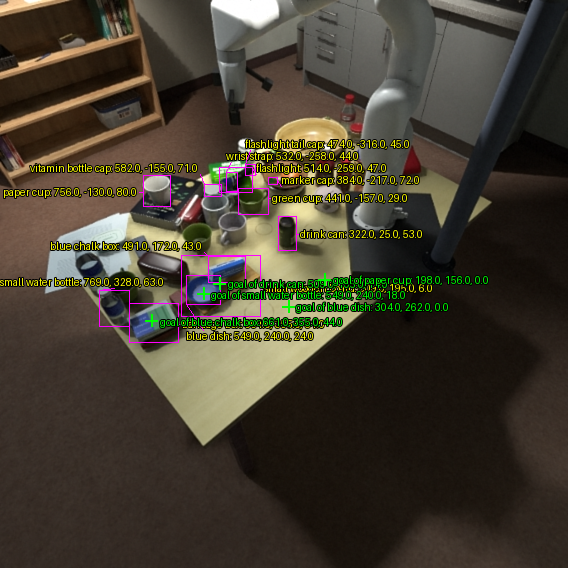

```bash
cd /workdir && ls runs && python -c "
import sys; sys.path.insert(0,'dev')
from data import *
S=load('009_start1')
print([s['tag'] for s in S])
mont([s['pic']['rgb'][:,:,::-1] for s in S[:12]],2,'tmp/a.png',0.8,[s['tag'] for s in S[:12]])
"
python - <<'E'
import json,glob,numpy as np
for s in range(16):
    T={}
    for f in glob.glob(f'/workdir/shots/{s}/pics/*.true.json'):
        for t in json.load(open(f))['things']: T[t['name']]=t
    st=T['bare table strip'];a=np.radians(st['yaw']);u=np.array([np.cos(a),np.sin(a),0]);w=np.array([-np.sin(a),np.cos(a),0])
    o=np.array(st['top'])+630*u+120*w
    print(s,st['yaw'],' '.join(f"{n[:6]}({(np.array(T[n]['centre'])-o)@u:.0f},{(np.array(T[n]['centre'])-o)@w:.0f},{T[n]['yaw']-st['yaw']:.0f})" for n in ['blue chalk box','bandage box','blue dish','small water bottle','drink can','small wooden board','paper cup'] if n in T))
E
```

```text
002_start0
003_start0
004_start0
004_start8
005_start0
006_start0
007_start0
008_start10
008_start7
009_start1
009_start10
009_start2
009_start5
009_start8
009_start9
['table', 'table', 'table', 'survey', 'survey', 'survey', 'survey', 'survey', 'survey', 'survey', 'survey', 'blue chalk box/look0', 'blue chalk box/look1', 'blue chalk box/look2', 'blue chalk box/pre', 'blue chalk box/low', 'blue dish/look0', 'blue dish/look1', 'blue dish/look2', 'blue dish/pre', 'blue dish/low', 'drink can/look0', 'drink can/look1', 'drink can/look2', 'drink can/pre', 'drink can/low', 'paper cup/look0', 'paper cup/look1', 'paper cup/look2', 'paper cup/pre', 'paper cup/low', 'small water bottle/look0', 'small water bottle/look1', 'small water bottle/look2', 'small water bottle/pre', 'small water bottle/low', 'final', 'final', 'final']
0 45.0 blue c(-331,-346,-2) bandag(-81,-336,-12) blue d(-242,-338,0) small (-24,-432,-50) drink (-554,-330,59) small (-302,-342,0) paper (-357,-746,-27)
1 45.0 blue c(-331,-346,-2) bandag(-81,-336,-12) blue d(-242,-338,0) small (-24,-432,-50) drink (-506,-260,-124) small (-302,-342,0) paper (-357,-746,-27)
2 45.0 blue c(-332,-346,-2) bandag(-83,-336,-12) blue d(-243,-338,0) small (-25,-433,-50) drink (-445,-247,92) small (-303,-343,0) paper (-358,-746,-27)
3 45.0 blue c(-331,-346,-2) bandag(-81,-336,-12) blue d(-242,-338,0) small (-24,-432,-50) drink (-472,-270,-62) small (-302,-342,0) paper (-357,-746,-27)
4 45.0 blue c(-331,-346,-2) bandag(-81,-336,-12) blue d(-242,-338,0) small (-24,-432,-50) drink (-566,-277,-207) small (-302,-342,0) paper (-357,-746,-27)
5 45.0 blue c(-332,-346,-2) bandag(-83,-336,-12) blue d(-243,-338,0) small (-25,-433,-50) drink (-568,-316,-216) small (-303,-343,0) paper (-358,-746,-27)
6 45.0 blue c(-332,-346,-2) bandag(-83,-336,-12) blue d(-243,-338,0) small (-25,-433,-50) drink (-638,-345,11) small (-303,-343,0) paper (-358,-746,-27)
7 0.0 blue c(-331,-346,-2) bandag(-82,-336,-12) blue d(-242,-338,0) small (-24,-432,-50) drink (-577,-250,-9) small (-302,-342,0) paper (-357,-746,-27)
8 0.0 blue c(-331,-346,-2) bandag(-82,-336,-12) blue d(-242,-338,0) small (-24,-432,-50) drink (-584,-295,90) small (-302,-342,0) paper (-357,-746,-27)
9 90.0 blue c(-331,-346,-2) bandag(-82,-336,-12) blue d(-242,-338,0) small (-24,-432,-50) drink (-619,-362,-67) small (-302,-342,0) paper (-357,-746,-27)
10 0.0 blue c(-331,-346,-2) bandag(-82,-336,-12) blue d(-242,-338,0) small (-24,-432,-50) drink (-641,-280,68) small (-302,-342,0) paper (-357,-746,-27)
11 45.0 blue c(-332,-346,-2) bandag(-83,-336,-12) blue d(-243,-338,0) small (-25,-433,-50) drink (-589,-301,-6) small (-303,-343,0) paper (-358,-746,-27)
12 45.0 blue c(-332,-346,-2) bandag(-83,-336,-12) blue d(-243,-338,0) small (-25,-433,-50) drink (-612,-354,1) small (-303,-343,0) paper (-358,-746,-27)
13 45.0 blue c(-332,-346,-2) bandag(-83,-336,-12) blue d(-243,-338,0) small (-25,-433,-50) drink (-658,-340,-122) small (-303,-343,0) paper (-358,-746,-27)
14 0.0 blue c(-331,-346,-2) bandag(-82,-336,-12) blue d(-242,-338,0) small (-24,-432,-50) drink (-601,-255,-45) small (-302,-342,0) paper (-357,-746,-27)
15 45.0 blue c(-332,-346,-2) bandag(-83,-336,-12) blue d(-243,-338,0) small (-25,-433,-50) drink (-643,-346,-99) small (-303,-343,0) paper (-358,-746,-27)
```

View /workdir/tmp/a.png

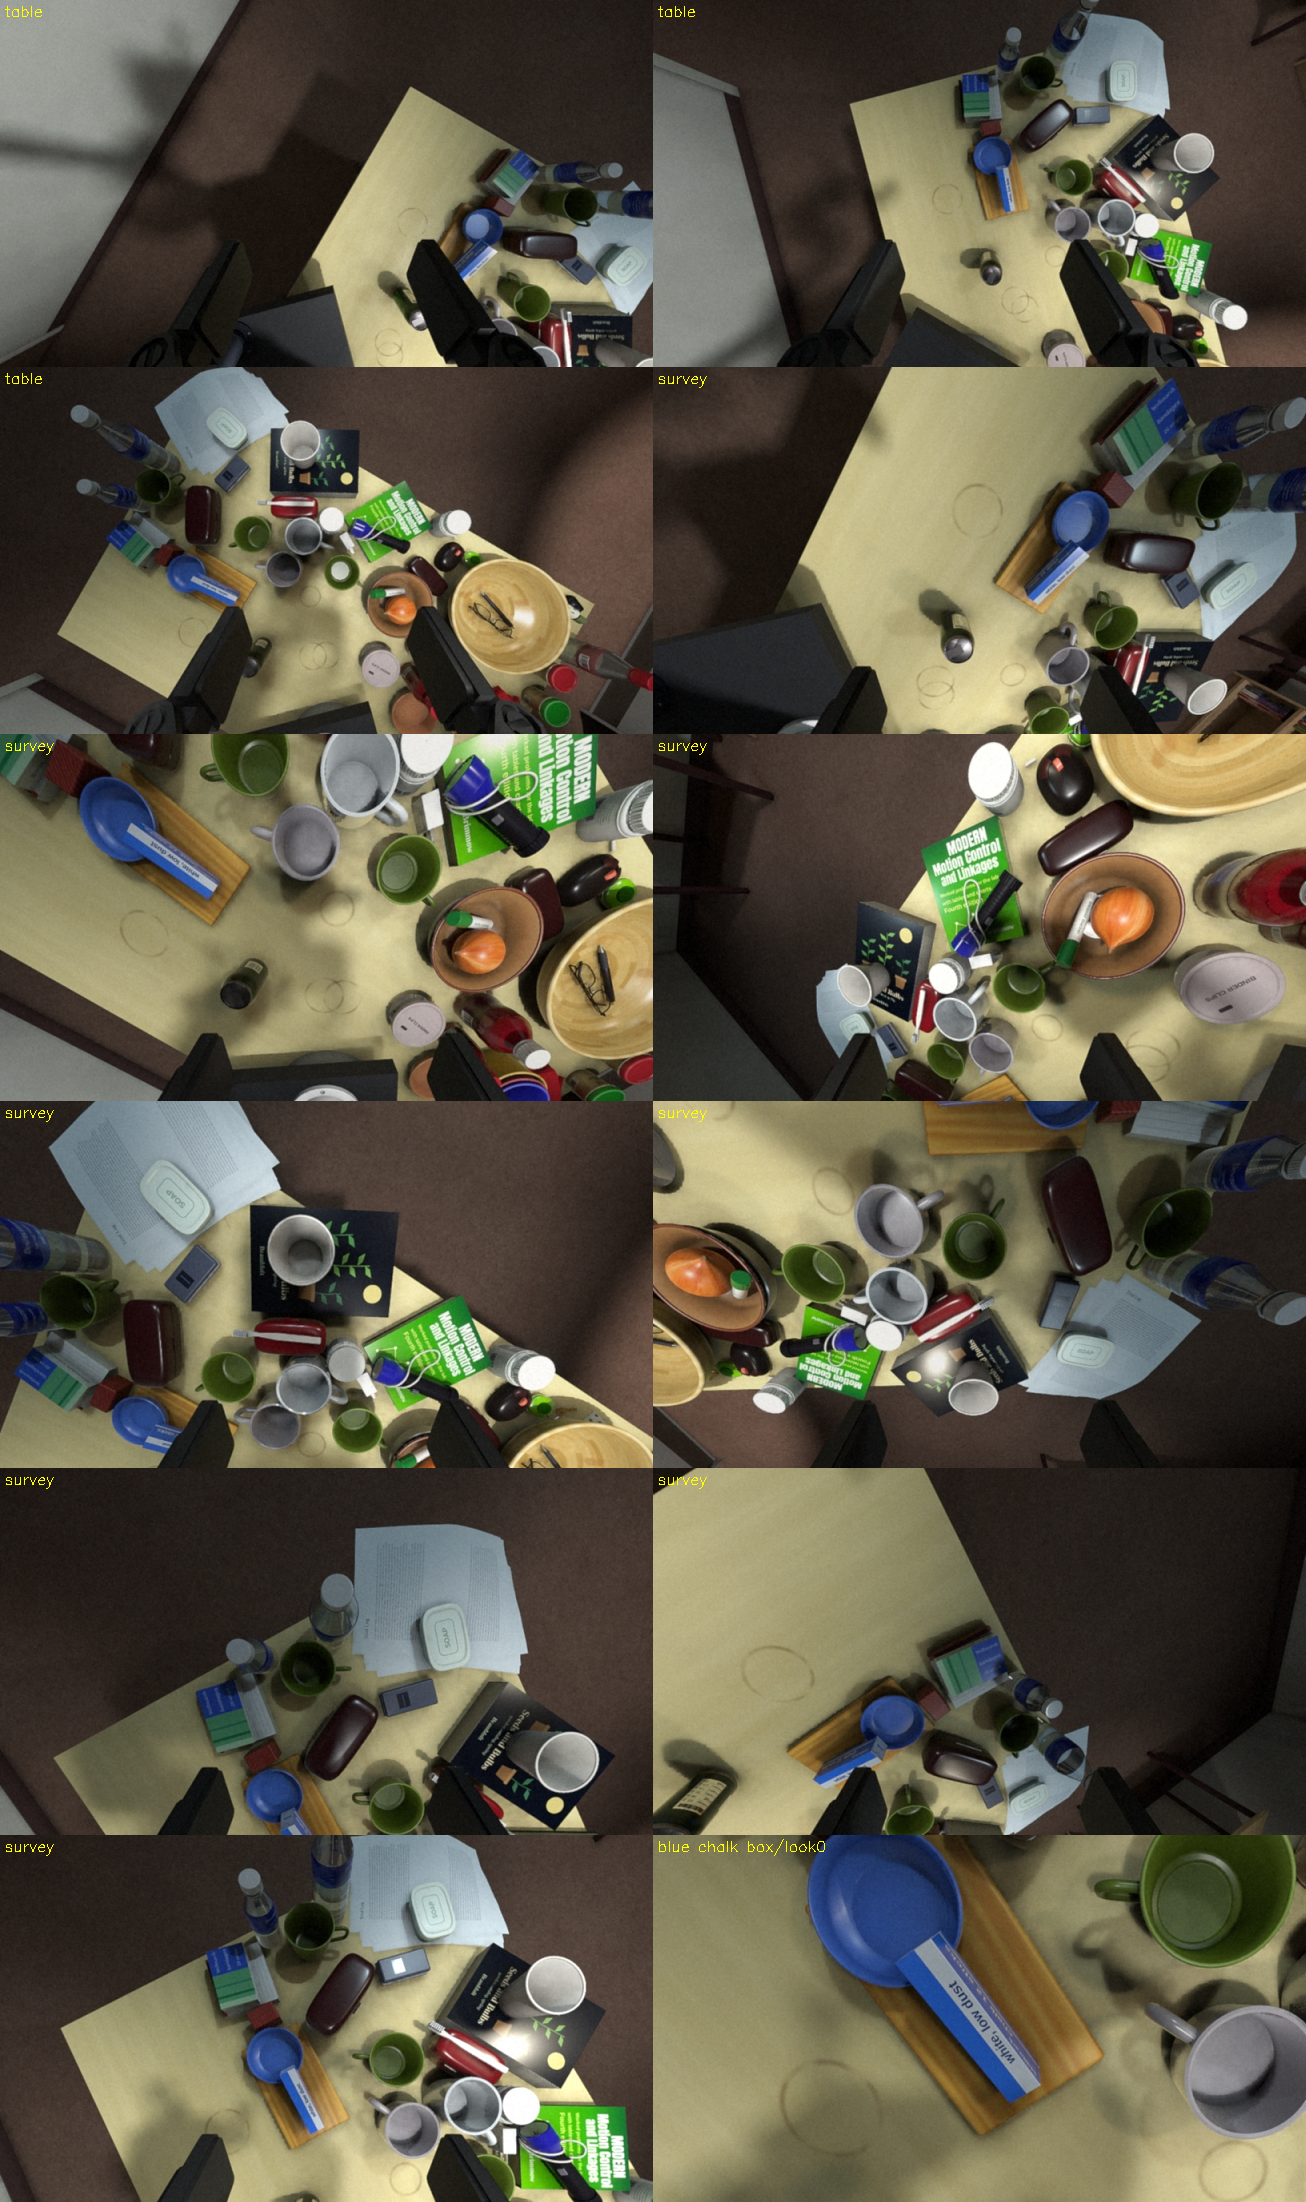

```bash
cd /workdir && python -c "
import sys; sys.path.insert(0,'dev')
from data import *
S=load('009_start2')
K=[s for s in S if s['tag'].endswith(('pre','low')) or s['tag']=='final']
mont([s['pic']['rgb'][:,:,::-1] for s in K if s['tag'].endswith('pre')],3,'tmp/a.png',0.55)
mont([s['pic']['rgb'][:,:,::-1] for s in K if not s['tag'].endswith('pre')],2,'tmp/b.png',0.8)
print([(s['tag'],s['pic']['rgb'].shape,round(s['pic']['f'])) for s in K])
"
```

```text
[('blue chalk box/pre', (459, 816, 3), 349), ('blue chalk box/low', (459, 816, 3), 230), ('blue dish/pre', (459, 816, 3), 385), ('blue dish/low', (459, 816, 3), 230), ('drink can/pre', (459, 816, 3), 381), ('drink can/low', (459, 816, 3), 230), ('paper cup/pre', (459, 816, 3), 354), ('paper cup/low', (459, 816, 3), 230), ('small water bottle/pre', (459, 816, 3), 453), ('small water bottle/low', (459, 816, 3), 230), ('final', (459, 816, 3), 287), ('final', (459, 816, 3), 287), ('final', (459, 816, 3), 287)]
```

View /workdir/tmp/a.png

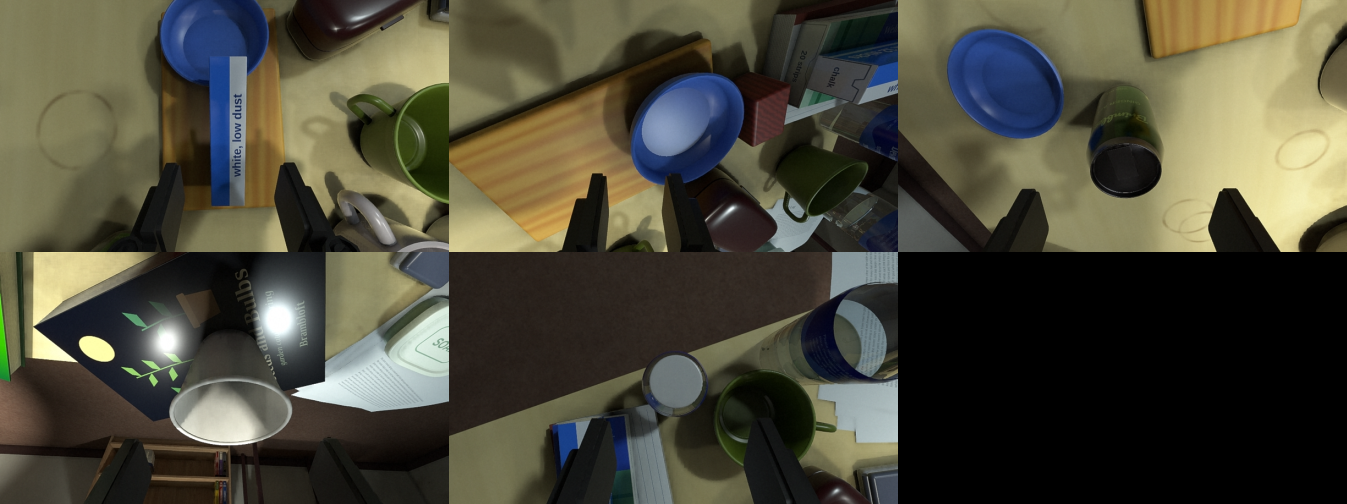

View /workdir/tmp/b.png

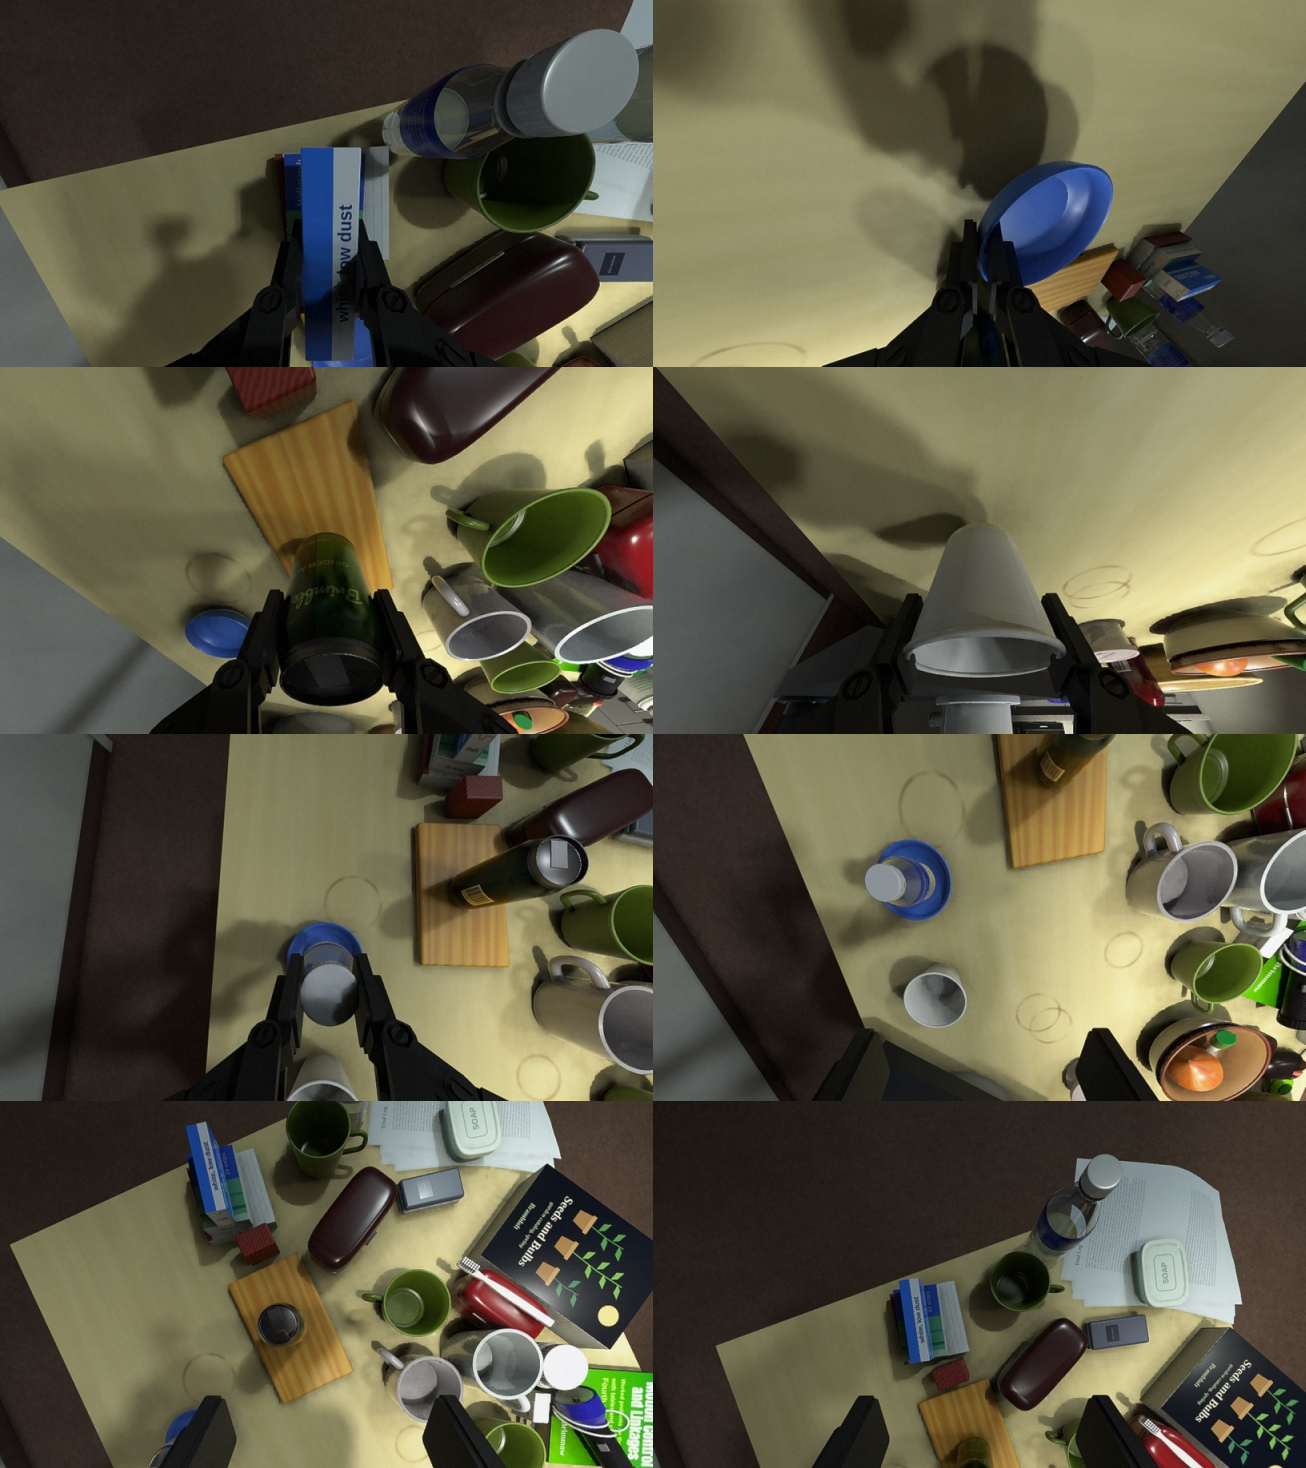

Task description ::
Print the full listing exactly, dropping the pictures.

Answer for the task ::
```bash
cd /workdir && ls runs && python -c "
import sys; sys.path.insert(0,'dev')
from data import *
S=load('009_start1')
print([s['tag'] for s in S])
mont([s['pic']['rgb'][:,:,::-1] for s in S[:12]],2,'tmp/a.png',0.8,[s['tag'] for s in S[:12]])
"
python - <<'E'
import json,glob,numpy as np
for s in range(16):
    T={}
    for f in glob.glob(f'/workdir/shots/{s}/pics/*.true.json'):
        for t in json.load(open(f))['things']: T[t['name']]=t
    st=T['bare table strip'];a=np.radians(st['yaw']);u=np.array([np.cos(a),np.sin(a),0]);w=np.array([-np.sin(a),np.cos(a),0])
    o=np.array(st['top'])+630*u+120*w
    print(s,st['yaw'],' '.join(f"{n[:6]}({(np.array(T[n]['centre'])-o)@u:.0f},{(np.array(T[n]['centre'])-o)@w:.0f},{T[n]['yaw']-st['yaw']:.0f})" for n in ['blue chalk box','bandage box','blue dish','small water bottle','drink can','small wooden board','paper cup'] if n in T))
E
```

```text
002_start0
003_start0
004_start0
004_start8
005_start0
006_start0
007_start0
008_start10
008_start7
009_start1
009_start10
009_start2
009_start5
009_start8
009_start9
['table', 'table', 'table', 'survey', 'survey', 'survey', 'survey', 'survey', 'survey', 'survey', 'survey', 'blue chalk box/look0', 'blue chalk box/look1', 'blue chalk box/look2', 'blue chalk box/pre', 'blue chalk box/low', 'blue dish/look0', 'blue dish/look1', 'blue dish/look2', 'blue dish/pre', 'blue dish/low', 'drink can/look0', 'drink can/look1', 'drink can/look2', 'drink can/pre', 'drink can/low', 'paper cup/look0', 'paper cup/look1', 'paper cup/look2', 'paper cup/pre', 'paper cup/low', 'small water bottle/look0', 'small water bottle/look1', 'small water bottle/look2', 'small water bottle/pre', 'small water bottle/low', 'final', 'final', 'final']
0 45.0 blue c(-331,-346,-2) bandag(-81,-336,-12) blue d(-242,-338,0) small (-24,-432,-50) drink (-554,-330,59) small (-302,-342,0) paper (-357,-746,-27)
1 45.0 blue c(-331,-346,-2) bandag(-81,-336,-12) blue d(-242,-338,0) small (-24,-432,-50) drink (-506,-260,-124) small (-302,-342,0) paper (-357,-746,-27)
2 45.0 blue c(-332,-346,-2) bandag(-83,-336,-12) blue d(-243,-338,0) small (-25,-433,-50) drink (-445,-247,92) small (-303,-343,0) paper (-358,-746,-27)
3 45.0 blue c(-331,-346,-2) bandag(-81,-336,-12) blue d(-242,-338,0) small (-24,-432,-50) drink (-472,-270,-62) small (-302,-342,0) paper (-357,-746,-27)
4 45.0 blue c(-331,-346,-2) bandag(-81,-336,-12) blue d(-242,-338,0) small (-24,-432,-50) drink (-566,-277,-207) small (-302,-342,0) paper (-357,-746,-27)
5 45.0 blue c(-332,-346,-2) bandag(-83,-336,-12) blue d(-243,-338,0) small (-25,-433,-50) drink (-568,-316,-216) small (-303,-343,0) paper (-358,-746,-27)
6 45.0 blue c(-332,-346,-2) bandag(-83,-336,-12) blue d(-243,-338,0) small (-25,-433,-50) drink (-638,-345,11) small (-303,-343,0) paper (-358,-746,-27)
7 0.0 blue c(-331,-346,-2) bandag(-82,-336,-12) blue d(-242,-338,0) small (-24,-432,-50) drink (-577,-250,-9) small (-302,-342,0) paper (-357,-746,-27)
8 0.0 blue c(-331,-346,-2) bandag(-82,-336,-12) blue d(-242,-338,0) small (-24,-432,-50) drink (-584,-295,90) small (-302,-342,0) paper (-357,-746,-27)
9 90.0 blue c(-331,-346,-2) bandag(-82,-336,-12) blue d(-242,-338,0) small (-24,-432,-50) drink (-619,-362,-67) small (-302,-342,0) paper (-357,-746,-27)
10 0.0 blue c(-331,-346,-2) bandag(-82,-336,-12) blue d(-242,-338,0) small (-24,-432,-50) drink (-641,-280,68) small (-302,-342,0) paper (-357,-746,-27)
11 45.0 blue c(-332,-346,-2) bandag(-83,-336,-12) blue d(-243,-338,0) small (-25,-433,-50) drink (-589,-301,-6) small (-303,-343,0) paper (-358,-746,-27)
12 45.0 blue c(-332,-346,-2) bandag(-83,-336,-12) blue d(-243,-338,0) small (-25,-433,-50) drink (-612,-354,1) small (-303,-343,0) paper (-358,-746,-27)
13 45.0 blue c(-332,-346,-2) bandag(-83,-336,-12) blue d(-243,-338,0) small (-25,-433,-50) drink (-658,-340,-122) small (-303,-343,0) paper (-358,-746,-27)
14 0.0 blue c(-331,-346,-2) bandag(-82,-336,-12) blue d(-242,-338,0) small (-24,-432,-50) drink (-601,-255,-45) small (-302,-342,0) paper (-357,-746,-27)
15 45.0 blue c(-332,-346,-2) bandag(-83,-336,-12) blue d(-243,-338,0) small (-25,-433,-50) drink (-643,-346,-99) small (-303,-343,0) paper (-358,-746,-27)
```

View /workdir/tmp/a.png


```bash
cd /workdir && python -c "
import sys; sys.path.insert(0,'dev')
from data import *
S=load('009_start2')
K=[s for s in S if s['tag'].endswith(('pre','low')) or s['tag']=='final']
mont([s['pic']['rgb'][:,:,::-1] for s in K if s['tag'].endswith('pre')],3,'tmp/a.png',0.55)
mont([s['pic']['rgb'][:,:,::-1] for s in K if not s['tag'].endswith('pre')],2,'tmp/b.png',0.8)
print([(s['tag'],s['pic']['rgb'].shape,round(s['pic']['f'])) for s in K])
"
```

```text
[('blue chalk box/pre', (459, 816, 3), 349), ('blue chalk box/low', (459, 816, 3), 230), ('blue dish/pre', (459, 816, 3), 385), ('blue dish/low', (459, 816, 3), 230), ('drink can/pre', (459, 816, 3), 381), ('drink can/low', (459, 816, 3), 230), ('paper cup/pre', (459, 816, 3), 354), ('paper cup/low', (459, 816, 3), 230), ('small water bottle/pre', (459, 816, 3), 453), ('small water bottle/low', (459, 816, 3), 230), ('final', (459, 816, 3), 287), ('final', (459, 816, 3), 287), ('final', (459, 816, 3), 287)]
```

View /workdir/tmp/a.png


View /workdir/tmp/b.png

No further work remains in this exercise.